Дед возвращался из поездок, клал на стол деньги и подарки, становился на колени перед образом. Быстро молился, ибо его ждал другой желанный образ. Злота подходила сзади, наклонялась — и плащаница волос накрывала его. Окутанный теплом, затуманенный родным запахом, он еще долго так стоял, чтобы не нарушить волну тихой радости. Ее узкие, дрожащие от ожидания ладони лежали на крепких дедовых плечах — самая сладкая тяжесть. Ее горячие ноги прижимались к нему, и, закрыв в истоме глаза, сдерживая стук сердец, они замирали в безгреховном соитии. И дед в такой миг, возможно, думал: «Есть я, есть конь и есть сия женщина, и нас обнимают воздухи радости.
Он большего и не просил. Зато просила она, его жена.
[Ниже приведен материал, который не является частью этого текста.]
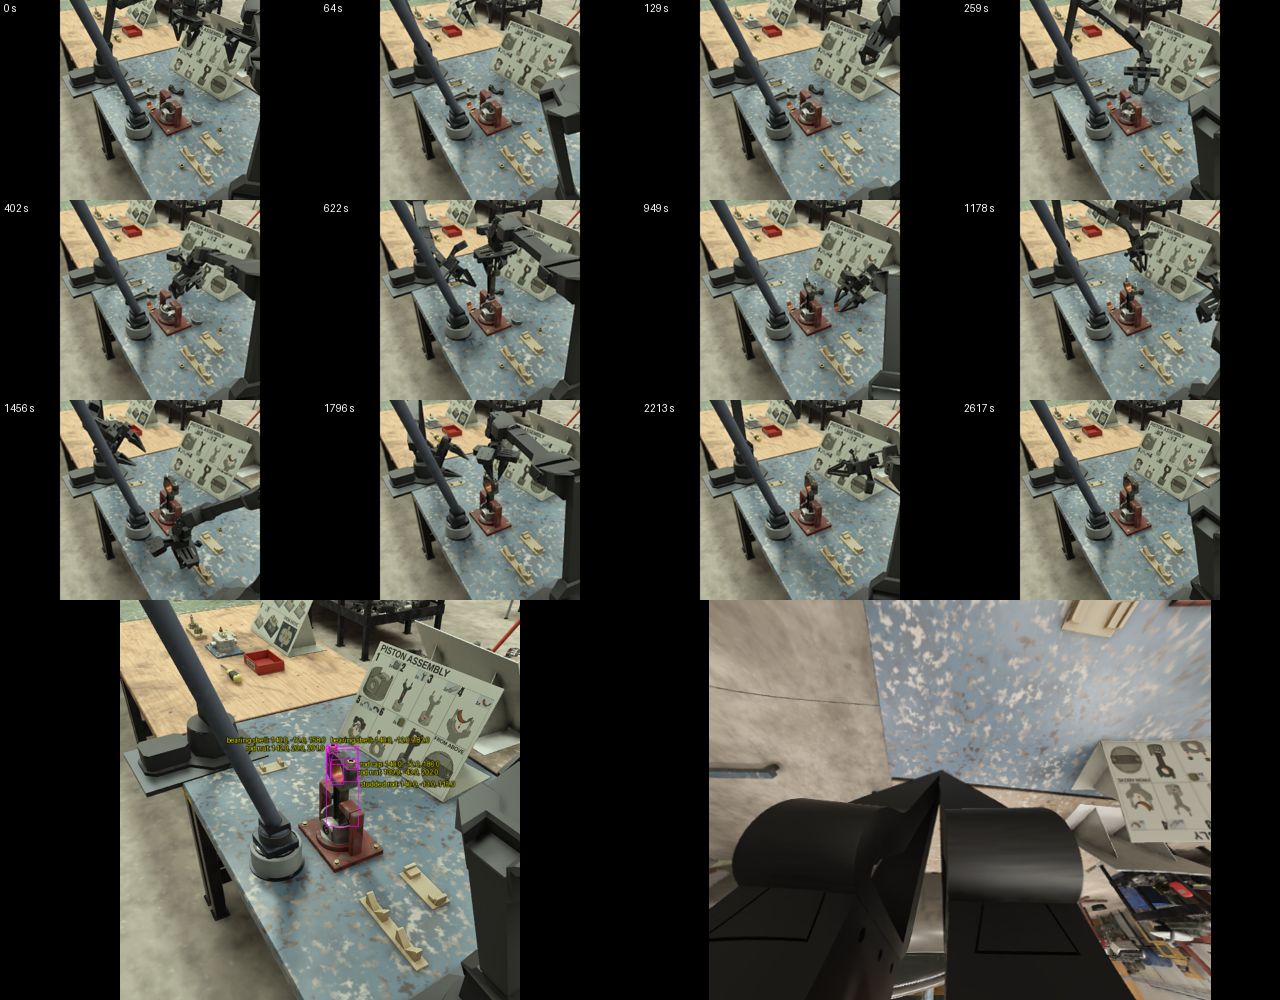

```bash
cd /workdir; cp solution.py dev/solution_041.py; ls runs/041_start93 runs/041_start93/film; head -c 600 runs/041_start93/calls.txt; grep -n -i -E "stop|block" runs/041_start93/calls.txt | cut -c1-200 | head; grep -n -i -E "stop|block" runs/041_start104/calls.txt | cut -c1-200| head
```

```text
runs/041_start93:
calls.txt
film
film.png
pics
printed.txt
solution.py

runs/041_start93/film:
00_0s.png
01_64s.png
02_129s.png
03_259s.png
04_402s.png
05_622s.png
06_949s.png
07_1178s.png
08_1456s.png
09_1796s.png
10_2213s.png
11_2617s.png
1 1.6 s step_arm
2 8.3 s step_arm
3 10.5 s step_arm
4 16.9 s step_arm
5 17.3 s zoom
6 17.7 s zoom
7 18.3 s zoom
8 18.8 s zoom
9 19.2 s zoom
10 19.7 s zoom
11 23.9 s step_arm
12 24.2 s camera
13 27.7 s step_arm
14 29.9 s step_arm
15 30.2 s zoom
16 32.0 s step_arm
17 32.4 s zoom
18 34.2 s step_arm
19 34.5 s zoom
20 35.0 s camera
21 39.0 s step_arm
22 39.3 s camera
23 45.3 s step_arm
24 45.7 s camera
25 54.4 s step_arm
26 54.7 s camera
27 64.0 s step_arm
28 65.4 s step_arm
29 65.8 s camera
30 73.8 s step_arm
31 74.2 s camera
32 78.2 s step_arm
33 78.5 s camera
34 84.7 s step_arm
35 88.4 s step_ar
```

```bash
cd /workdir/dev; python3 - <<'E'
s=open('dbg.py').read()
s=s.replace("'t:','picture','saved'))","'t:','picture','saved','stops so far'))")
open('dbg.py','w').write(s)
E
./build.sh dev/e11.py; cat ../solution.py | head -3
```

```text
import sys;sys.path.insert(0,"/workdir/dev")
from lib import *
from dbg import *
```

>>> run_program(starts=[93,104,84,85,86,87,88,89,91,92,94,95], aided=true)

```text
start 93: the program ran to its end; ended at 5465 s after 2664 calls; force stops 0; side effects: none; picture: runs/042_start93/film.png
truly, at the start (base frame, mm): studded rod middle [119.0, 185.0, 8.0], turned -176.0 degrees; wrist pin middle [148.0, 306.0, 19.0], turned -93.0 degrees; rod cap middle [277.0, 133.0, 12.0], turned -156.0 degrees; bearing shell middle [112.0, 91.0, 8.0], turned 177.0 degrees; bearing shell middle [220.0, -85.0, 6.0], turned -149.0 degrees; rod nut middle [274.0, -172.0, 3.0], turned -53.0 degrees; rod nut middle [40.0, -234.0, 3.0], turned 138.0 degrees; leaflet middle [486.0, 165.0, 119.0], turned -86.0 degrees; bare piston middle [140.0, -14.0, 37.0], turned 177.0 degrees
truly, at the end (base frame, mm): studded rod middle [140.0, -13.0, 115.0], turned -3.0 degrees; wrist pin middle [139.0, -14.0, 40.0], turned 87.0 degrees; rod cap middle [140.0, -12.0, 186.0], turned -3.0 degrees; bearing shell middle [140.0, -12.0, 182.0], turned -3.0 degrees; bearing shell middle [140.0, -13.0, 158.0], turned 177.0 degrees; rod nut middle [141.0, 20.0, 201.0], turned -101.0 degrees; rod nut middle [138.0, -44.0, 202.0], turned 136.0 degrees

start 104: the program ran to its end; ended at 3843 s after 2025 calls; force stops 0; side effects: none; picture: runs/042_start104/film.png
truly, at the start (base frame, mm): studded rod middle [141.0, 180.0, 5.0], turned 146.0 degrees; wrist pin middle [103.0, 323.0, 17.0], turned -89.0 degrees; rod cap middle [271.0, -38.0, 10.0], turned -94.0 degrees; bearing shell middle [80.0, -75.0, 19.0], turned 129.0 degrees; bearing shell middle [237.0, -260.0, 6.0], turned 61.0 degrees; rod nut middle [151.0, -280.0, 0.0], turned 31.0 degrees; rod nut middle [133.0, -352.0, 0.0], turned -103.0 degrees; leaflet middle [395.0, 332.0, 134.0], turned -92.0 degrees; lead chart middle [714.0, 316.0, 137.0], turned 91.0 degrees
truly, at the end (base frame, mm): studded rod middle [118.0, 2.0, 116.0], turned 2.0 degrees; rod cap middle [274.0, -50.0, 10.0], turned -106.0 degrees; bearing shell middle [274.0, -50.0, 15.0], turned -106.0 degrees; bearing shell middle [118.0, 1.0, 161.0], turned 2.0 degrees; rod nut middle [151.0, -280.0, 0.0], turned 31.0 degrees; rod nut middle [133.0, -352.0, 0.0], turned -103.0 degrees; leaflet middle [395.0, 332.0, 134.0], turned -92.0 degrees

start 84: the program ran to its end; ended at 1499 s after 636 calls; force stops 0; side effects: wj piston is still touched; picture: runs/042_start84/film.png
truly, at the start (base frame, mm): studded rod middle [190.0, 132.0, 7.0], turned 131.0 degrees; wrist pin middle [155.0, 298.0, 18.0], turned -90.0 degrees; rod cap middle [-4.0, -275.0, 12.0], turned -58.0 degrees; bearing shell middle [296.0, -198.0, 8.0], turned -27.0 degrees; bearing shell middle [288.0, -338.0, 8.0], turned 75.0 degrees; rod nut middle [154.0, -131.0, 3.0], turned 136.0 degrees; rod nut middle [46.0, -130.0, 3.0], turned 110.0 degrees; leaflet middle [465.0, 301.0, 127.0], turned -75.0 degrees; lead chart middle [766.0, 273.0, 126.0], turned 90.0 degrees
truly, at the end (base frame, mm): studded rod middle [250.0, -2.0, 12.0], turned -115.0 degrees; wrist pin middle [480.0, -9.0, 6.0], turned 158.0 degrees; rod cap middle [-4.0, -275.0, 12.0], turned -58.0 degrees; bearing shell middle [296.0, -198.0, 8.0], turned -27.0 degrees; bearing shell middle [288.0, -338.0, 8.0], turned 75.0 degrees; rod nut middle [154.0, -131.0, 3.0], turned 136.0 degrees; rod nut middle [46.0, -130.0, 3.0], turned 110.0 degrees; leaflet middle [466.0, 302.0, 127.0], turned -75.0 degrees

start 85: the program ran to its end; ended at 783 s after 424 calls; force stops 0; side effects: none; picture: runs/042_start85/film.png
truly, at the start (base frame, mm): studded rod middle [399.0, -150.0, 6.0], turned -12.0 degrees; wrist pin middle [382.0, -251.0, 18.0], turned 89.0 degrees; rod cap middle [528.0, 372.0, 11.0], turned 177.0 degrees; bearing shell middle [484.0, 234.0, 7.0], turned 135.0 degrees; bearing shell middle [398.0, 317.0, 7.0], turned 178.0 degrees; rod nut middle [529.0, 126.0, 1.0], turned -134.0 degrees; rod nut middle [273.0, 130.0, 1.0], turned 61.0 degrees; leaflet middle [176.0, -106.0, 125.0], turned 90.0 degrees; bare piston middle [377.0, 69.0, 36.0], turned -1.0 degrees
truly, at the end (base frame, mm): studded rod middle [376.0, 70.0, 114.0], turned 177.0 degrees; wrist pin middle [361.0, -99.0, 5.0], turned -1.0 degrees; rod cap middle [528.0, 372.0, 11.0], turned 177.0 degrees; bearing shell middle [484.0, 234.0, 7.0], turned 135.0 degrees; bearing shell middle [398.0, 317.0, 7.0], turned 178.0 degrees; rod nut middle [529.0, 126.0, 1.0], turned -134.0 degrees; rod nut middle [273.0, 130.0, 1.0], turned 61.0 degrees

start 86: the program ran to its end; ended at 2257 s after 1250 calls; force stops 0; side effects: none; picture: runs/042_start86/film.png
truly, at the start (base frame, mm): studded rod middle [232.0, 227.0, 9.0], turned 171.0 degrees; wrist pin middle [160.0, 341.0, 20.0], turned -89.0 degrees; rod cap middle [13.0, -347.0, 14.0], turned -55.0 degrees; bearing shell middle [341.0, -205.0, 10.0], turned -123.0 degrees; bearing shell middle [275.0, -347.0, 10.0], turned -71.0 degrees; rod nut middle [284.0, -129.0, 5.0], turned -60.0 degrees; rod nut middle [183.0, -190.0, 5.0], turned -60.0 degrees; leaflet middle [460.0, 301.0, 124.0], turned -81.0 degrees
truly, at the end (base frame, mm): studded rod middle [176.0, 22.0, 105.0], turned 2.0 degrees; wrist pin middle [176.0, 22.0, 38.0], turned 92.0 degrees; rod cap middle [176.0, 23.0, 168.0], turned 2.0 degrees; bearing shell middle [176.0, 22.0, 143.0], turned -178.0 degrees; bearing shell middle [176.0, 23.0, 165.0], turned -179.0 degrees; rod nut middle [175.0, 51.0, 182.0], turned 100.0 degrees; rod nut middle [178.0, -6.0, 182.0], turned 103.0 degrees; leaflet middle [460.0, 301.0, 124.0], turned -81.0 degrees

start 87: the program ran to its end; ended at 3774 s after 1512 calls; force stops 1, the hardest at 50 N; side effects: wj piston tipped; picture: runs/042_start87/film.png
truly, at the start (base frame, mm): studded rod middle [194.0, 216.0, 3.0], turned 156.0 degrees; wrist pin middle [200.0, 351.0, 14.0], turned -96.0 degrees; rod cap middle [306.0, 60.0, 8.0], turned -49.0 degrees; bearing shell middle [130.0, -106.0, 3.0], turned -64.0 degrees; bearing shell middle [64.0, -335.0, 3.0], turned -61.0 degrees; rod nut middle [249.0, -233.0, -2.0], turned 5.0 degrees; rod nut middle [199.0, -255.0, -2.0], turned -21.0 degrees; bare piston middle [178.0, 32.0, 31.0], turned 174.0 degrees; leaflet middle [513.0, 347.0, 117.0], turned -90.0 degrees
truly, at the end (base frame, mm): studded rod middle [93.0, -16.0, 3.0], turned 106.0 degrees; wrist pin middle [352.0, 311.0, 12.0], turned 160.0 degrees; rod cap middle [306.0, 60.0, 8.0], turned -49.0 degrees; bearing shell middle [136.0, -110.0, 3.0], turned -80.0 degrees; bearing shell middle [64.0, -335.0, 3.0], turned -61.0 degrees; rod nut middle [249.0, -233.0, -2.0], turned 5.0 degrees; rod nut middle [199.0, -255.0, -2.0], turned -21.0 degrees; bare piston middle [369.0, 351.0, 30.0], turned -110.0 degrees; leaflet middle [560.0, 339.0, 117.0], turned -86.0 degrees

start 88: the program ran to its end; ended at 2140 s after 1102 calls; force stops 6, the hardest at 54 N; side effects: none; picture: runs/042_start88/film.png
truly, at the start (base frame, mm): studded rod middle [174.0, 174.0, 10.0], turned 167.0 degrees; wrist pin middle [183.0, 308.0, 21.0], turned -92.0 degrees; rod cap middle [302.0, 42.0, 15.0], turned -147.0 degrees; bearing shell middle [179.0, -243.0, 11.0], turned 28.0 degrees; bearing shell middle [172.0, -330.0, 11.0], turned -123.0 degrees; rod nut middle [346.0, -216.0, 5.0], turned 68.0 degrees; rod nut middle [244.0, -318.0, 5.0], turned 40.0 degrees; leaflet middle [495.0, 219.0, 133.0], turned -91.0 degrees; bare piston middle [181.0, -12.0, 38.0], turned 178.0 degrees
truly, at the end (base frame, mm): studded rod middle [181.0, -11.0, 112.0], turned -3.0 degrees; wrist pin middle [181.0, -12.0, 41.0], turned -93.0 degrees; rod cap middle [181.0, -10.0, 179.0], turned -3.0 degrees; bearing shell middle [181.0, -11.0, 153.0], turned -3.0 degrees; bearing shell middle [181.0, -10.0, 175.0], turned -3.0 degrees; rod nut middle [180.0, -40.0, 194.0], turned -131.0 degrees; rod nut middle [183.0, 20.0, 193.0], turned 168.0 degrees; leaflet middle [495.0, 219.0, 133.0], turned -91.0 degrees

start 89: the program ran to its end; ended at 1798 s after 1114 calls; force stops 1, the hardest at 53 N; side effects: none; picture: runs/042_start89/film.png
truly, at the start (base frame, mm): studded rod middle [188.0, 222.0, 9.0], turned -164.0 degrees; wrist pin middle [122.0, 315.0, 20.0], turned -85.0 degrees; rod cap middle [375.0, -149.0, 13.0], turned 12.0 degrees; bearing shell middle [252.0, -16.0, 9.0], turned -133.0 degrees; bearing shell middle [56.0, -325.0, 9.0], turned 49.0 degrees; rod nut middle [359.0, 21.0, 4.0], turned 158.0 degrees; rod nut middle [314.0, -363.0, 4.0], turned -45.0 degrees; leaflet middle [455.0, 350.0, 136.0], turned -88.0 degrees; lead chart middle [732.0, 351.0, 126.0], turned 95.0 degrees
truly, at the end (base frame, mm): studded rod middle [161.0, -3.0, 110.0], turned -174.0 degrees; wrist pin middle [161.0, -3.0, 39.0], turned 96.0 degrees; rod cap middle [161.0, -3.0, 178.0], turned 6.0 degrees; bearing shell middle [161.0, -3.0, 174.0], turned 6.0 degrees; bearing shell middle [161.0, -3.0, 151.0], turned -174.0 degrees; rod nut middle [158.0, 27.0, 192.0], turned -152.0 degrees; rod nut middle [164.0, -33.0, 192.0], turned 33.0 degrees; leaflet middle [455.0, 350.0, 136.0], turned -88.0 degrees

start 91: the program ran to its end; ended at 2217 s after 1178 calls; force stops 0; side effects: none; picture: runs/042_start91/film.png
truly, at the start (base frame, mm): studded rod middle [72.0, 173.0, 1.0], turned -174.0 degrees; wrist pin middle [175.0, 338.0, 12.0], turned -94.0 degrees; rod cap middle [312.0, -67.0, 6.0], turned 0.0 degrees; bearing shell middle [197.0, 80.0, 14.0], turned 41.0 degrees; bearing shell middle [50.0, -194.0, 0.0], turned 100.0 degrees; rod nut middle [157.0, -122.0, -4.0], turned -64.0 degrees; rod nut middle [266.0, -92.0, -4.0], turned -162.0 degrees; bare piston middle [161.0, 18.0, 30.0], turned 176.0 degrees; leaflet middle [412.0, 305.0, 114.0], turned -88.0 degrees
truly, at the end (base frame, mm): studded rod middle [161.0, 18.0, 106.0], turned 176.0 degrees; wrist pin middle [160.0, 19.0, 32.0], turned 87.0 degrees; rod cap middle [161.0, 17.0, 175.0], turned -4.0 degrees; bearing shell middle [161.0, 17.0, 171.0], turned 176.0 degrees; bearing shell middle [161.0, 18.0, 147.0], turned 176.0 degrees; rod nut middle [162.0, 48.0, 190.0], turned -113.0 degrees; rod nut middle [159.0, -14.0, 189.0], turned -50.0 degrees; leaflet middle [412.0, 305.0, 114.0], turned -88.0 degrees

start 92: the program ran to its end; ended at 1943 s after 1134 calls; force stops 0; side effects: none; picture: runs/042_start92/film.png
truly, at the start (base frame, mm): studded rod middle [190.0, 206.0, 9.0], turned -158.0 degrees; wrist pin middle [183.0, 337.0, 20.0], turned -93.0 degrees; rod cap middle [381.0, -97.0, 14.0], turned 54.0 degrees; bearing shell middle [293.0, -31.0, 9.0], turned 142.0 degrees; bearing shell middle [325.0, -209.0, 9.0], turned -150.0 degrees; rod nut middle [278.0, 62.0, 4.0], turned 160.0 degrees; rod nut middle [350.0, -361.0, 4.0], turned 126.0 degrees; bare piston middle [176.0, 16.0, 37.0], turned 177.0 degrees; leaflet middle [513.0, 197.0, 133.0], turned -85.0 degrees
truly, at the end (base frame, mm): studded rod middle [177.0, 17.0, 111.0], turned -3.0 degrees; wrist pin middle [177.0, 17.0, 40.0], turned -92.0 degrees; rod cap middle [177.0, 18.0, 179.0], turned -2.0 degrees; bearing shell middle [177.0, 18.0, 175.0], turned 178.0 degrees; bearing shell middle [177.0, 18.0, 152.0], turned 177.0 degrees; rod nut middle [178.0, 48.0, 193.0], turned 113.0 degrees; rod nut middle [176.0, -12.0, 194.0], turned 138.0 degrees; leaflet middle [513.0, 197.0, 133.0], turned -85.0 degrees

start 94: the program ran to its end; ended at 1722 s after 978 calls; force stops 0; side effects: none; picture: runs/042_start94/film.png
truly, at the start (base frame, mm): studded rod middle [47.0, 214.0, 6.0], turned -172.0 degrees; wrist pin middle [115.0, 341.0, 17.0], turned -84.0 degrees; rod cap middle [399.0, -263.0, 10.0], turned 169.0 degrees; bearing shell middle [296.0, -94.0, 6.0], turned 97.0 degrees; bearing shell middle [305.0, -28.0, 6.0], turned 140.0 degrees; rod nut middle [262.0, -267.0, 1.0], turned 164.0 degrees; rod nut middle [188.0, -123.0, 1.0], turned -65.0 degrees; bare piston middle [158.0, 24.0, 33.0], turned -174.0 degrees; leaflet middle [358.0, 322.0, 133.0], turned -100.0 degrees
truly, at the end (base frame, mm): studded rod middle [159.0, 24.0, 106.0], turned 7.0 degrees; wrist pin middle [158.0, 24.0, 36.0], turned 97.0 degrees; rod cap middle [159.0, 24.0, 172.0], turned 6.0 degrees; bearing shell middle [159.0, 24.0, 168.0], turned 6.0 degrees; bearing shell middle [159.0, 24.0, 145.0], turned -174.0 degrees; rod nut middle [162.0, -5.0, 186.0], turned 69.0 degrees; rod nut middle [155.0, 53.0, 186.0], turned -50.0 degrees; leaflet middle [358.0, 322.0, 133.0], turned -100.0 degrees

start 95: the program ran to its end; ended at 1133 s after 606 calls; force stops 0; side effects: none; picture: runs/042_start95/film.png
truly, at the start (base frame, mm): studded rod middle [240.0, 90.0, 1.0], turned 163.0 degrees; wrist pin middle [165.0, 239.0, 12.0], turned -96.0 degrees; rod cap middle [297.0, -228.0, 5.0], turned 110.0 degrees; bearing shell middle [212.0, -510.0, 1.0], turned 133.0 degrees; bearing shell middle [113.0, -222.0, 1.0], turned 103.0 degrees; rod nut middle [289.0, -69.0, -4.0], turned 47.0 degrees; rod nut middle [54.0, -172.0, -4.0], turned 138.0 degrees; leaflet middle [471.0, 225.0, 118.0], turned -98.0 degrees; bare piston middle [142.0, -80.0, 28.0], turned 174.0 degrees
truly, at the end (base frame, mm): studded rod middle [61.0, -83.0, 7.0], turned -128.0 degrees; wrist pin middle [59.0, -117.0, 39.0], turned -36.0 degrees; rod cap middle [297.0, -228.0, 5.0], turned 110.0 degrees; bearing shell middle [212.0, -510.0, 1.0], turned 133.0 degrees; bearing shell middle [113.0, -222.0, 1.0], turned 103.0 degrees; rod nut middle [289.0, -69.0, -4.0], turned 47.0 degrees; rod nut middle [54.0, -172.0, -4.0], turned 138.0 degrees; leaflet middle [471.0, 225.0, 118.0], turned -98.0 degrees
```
Просила солнца. Осень в том году оказалась гниловатой и влажной, под ногами чавкало. Злота мочила коноплю и простудилась. Хворь засела в груди. Высушивала ее, выбеливала лицо и, будто солью, вытравливала синеву в глазах. Боль, как и удовольствие, говорит с нами глазами. Уже взор был не той морской наяды, что утащила неводом хромого всадника. И смех уже не тот, не жемчужный, а больше трескучий, как горит хворост в огне. Студеная веялица, что двигалась по реке, рвала ей грудь, крошила кости. Но чудо: болезнь превратила ее из сочной молодки в женщину сухой, утонченной, зрелой красоты. Той красоты, что не берет, а дает, не искушает, а покоряет, не ослепляет, а озаряет. Говорили, что в самом деле она вся светилась. Может, потому (так думаю теперь я), что выгорала изнутри.
Зима осушила слякоть, со вкусом сосала дым из труб дымоходов. Подняла и больную с постели. Ранняя ярь разлеглась заливами. Куда ни станешь, ни моргнешь глазом — вода. Да еще и мокрая. До мозга костей проникает. Кукушка в голых березняках скупо врет, отмеряет, как жид проценты. Кому не досчитывает?
Красные ночки — короткие денечки. Так говорят старые люди. Пришли дни, когда для Злоты стало столько света, что в окне. На лежанке под крошечным окошком встречала поздние рассветы и провожала ранние предвечерья.